Crianças e adultos sentem o tempo de forma muito diferente, e esse é um material riquíssimo para qualquer dramaturgia. À Deriva, dirigido por Heitor Dhalia em 2009, captura bem a tese ao trabalhar dois pontos de vista bastante distintos nesse sentido. Enquanto um veraneio em Búzios, no Rio de Janeiro, pode ser apenas uma pequena temporada de reflexões e discussões para que Clarice (Débora Bloch) e Matias (Vincent Cassel) tentem ajustar os ponteiros de um casamento em pedaços, é bem provável que a jovem Filipa (Laura Neiva), de 14 anos, sinta as semanas veranis como uma difícil e inconsciente jornada de amadurecimento rumo a respostas que só as dores da vida podem trazer. Os pais da garota não se atentam tanto a essa disparidade de tempos enquanto vivem momentos derradeiros de um casamento falido, mas Filipa, cercada por todos os questionamentos da transição para a vida adulta, sabe muito bem o que acontece em casa, o que só amplia a confusão emocional de uma temporada na praia que, em alguns dias, sintetiza o emocional de todos os membros da família.
Exibido na mostra Un Certain Regard do Festival de Cannes, À Deriva é o exemplo máximo da sofisticação estética e narrativa do diretor pernambucano Heitor Dhalia, que, antes desse filme estrelado pela estreante Laura Neiva e pelos já conhecidos Débora Bloch e Vincent Cassel, havia dirigido Nina e O Cheiro do Ralo.
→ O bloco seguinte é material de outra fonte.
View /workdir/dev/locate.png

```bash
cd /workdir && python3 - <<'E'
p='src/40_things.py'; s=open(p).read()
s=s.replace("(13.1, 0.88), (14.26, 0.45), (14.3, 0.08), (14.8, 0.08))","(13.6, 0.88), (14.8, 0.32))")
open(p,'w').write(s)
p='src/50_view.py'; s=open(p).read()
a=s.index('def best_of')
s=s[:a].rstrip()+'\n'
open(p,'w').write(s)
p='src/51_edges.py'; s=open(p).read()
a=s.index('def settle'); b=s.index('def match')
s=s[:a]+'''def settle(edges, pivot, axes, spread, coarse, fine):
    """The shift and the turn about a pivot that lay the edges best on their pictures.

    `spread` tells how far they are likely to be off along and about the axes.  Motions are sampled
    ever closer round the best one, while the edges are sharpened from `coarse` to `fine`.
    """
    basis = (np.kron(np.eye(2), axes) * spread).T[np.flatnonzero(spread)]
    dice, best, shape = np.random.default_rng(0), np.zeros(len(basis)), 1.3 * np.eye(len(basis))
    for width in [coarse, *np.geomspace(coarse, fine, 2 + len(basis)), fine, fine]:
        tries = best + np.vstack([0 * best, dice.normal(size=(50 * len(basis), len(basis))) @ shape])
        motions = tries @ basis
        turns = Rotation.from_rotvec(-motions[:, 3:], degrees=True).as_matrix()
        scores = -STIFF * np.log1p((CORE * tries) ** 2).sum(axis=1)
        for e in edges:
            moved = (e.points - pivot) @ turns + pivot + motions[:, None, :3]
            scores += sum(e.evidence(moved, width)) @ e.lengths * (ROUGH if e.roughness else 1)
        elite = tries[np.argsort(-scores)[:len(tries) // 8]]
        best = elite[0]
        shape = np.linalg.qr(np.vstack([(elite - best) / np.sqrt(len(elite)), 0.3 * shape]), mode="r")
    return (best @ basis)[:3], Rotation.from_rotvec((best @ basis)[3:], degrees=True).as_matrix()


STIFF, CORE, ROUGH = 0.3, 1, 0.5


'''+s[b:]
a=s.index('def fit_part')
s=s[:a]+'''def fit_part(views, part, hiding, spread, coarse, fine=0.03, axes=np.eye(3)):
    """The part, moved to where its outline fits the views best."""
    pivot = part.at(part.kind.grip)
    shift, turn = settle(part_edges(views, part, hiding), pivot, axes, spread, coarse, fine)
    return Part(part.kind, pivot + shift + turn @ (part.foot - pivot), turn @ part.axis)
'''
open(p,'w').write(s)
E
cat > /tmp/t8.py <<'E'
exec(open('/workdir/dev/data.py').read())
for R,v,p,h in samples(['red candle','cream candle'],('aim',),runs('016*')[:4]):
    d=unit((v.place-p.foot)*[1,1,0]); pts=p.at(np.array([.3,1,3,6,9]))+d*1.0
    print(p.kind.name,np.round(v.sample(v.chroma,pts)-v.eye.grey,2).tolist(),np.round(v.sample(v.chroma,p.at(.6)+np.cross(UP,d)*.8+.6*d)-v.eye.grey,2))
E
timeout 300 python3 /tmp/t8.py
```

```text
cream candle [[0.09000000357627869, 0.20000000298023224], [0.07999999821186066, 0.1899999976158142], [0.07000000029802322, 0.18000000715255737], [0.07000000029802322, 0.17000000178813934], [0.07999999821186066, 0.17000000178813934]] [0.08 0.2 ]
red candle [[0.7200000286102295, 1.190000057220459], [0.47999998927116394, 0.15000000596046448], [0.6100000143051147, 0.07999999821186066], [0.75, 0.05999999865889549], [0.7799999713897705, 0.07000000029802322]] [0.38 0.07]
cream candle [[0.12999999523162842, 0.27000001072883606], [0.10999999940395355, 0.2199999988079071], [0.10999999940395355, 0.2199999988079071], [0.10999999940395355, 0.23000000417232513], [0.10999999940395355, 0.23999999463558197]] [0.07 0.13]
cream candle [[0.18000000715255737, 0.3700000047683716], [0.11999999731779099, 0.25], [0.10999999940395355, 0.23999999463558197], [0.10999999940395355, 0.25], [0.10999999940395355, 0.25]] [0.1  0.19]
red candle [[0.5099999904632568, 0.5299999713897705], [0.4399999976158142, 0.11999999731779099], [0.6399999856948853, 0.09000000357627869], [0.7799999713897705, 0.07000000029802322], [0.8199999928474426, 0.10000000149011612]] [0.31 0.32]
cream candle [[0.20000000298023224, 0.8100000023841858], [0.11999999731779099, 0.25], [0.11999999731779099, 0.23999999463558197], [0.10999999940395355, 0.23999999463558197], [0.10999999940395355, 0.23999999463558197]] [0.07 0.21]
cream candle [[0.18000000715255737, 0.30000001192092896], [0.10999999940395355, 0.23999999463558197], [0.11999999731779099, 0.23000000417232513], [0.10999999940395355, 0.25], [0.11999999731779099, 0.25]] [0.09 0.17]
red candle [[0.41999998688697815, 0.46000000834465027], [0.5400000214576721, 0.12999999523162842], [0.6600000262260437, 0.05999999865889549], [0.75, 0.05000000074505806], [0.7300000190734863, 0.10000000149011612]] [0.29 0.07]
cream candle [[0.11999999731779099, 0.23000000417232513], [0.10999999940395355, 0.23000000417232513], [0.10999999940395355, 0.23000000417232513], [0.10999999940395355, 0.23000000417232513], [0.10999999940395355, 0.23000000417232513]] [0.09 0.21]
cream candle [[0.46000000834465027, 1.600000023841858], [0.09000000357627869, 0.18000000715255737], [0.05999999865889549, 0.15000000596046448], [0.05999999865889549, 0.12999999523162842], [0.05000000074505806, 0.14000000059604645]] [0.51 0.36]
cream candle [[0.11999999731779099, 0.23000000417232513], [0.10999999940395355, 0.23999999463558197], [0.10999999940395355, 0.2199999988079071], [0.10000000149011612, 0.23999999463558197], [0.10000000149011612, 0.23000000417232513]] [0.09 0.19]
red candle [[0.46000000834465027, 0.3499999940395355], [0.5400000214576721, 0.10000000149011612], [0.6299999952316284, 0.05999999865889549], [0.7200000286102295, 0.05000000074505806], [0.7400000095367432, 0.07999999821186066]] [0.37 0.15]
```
No roteiro escrito por ele, com colaboração de Vera Egito, o contexto e a desintegração familiar ganham frescor porque são narrados a partir do ponto de vista da filha do casal. Ao mesmo tempo em que acompanha o atrito entre os pais e secretamente descobre a infidelidade de um deles, a jovem precisa lidar uma adolescência que cada vez mais lhe impõe interesses amorosos e o inevitável desabrochar sexual. Muito à frente do tempo de seus amigos, ela, por de certa forma tomar consciência dessa sua evolução, acha que entende tudo da vida – e essa interpretação errada do que é de fato conhecer a vida lhe coloca equivocadamente a missão de tentar fazer alguma diferença dentro de casa, onde pensa que pode – e deve – influenciar determinadas resoluções que simplesmente estão fora de seu alcance.
Heitor Dhalia, que, logo após a realização de À Deriva viajou aos Estados Unidos para fazer o já esquecido 12 Horas com Amanda Seyfried, só ganha ao transferir a interpretação dos dramas para os olhos de Filipa, até porque, caso contado a partir de visões independentes dos núcleos, o resultado poderia ser dos mais mornos. E o saldo positivo não é apenas na questão do texto: Laura Neiva é espetacular como a garota que pode até não ter a nossa simpatia, mas cujos conflitos nunca despertam indiferença. Em seu primeiro trabalho no cinema (ela, infelizmente, não alcançou o reconhecimento que merecia, inclusive na TV), tira de letra um papel repleto de desafios e não fica devendo nada aos também ótimos Débora Bloch e Vincent Cassel. De estética impecável (não são apenas as belíssimas paisagens de Búzios que engrandecem a fotografia do já falecido Ricardo Della Rosa), À Deriva ecoa após a sessão, claro, pela linda e inesquecível trilha sonora de Antonio Pinto, e, acima de tudo, pela forma franca e natural com que transforma temas essencialmente convencionais em momentos pequenos, mas únicos em suas particularidades.